Sorry for the typo, I’m talking about model(linear) option.
I tried to ask that: I try to model as deviations from ss. For example, all variables’ initvals are 0. Some ss variables in equations defined as parameters in mod file, and calibrated. In this situation, which of the alternatives should I use in the model block? 1-Directly FOCs. 2-Eulers from FOCs. 3.Steady-state solutions of FOCs.
Thank you very much for kindly response. Greatly helpful explanation. I have last question about this topic in my head. I try to learn at the same time. When should I use model(linear) option in nonlinear model and when I use this option, how should I transform first order conditions in my model block. For example like in your Smets&Wouters code:
You should not use the linear option if the the model is non linear. If you really want to use the option, you need to linearize yourself the non linear equations around the deterministic steady state, and write the linearized equations in the model block.
Thank you, Stephane. I use linear option, because I try to model as deviations from steady state. For example, all variables are zero in steady state. I believe that I should use linear option in this framework. Am I right?
Secondly, thank you for clearance my topic. In fact, I want to ask that how to linearize my FOC’s? Are the deterministic steady state solutions with pen and paper enough for linearization around steady-state.
I do not have the feeling that I made anything clear here…

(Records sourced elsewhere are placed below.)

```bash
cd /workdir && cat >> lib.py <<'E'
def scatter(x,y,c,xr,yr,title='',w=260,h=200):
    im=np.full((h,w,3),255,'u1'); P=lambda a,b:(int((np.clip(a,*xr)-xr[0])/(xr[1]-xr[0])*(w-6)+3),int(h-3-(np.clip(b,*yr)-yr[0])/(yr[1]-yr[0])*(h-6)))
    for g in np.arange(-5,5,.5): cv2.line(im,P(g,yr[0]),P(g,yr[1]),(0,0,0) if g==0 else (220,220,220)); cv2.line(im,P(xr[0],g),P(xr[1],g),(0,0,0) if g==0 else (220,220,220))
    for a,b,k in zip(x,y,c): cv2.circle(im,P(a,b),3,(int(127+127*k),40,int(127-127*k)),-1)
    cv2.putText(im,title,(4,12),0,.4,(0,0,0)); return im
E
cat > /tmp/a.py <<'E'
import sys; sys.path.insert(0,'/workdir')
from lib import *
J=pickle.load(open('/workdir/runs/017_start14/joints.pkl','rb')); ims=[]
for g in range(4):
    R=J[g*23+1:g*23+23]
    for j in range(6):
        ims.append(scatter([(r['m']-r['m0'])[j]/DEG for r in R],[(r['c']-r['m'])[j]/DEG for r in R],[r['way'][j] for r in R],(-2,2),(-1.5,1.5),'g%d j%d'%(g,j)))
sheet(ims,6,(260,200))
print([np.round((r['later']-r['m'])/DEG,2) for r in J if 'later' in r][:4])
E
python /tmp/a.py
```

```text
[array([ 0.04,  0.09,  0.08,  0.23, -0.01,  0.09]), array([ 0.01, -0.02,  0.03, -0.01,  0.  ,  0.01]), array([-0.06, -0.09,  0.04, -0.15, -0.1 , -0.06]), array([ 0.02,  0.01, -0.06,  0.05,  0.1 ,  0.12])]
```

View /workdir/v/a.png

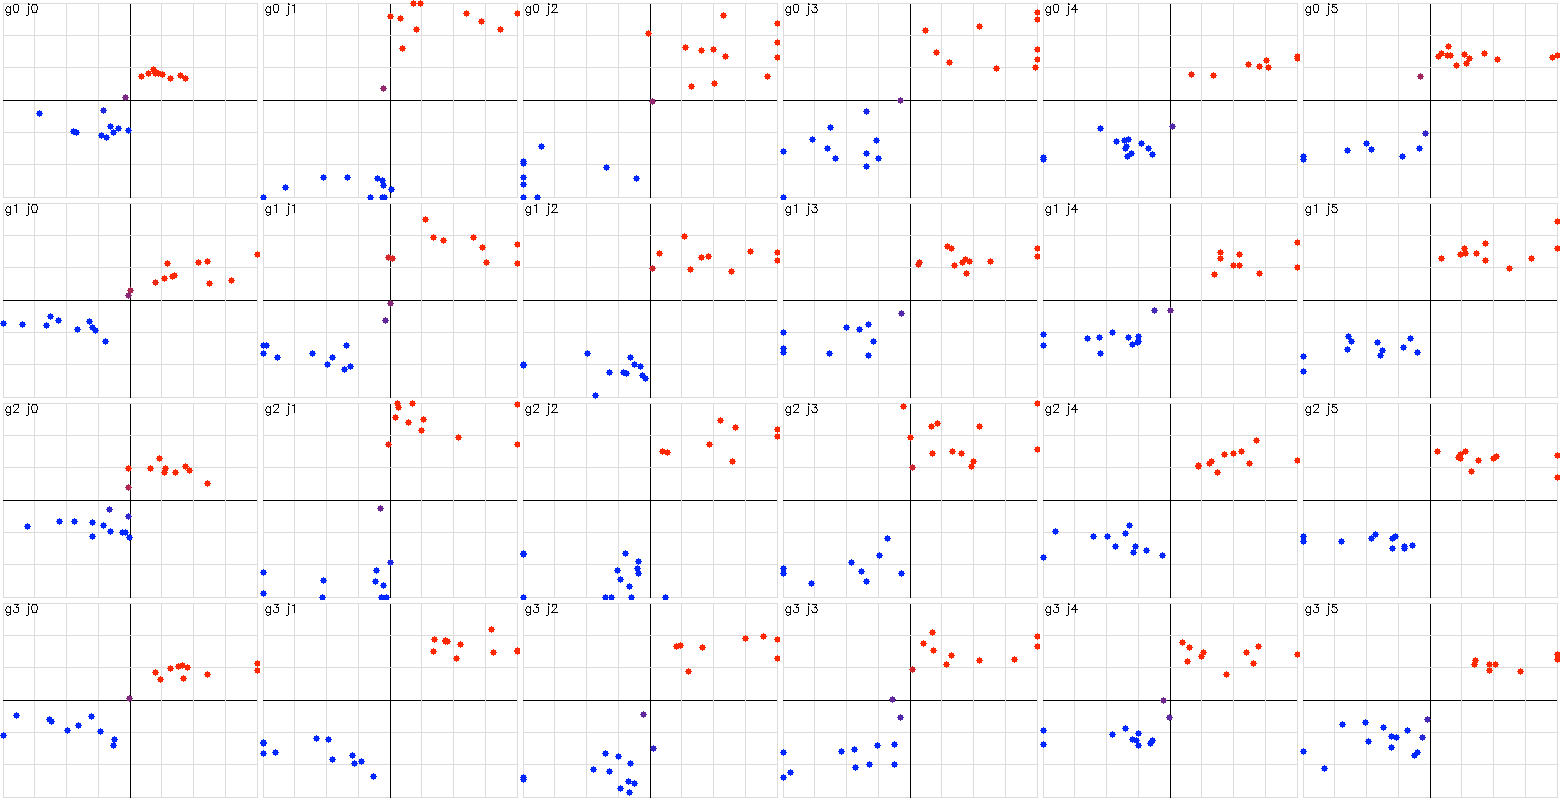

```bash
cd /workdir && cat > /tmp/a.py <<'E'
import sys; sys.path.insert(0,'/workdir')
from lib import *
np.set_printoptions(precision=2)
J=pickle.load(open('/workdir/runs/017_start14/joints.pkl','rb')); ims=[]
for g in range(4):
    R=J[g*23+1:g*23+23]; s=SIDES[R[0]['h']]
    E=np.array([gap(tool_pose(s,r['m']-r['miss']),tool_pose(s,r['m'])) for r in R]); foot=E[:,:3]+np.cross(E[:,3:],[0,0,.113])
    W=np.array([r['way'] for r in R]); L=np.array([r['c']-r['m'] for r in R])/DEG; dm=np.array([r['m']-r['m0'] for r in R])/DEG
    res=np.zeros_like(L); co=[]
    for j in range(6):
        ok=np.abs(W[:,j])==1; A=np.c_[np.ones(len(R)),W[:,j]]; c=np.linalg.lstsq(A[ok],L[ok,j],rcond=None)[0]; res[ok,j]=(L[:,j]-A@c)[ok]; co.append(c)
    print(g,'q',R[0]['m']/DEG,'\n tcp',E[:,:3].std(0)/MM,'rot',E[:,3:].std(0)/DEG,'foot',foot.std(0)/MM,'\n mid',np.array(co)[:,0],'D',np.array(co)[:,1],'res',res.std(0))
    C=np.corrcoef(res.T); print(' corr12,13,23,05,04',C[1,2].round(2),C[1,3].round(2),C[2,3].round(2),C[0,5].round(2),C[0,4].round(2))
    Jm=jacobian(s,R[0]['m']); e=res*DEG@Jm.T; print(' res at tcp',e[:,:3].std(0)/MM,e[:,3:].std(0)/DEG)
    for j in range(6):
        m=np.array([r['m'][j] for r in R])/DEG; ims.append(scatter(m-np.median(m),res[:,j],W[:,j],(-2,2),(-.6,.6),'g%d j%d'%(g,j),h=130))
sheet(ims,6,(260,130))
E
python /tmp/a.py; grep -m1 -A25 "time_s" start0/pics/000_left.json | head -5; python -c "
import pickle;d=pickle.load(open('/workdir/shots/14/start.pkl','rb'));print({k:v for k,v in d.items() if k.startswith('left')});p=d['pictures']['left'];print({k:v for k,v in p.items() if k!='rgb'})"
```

I really do not understand why you want to use the linear option. Your model is non linear, if I read your first message. If you want to compute the moments of the linearized model, or plot IRFs of the linearized (or log linearized) model, the linear option will not do anything good. You just need to write your non linear FOCs in the model block, provide the steady state in a steady_state_model block if you have a closed form solution, and if you use the stoch_simul command with option order=1 Dynare will do the linearization for you (log-linearization with option loglinear) and report the moments of the variables in deviation to the steady state and the IRFs of the linearized model.
In the Smets and Wouters file you mention, the model is linearized manually (and written in the model block)… In this case it makes sense to use the linear option.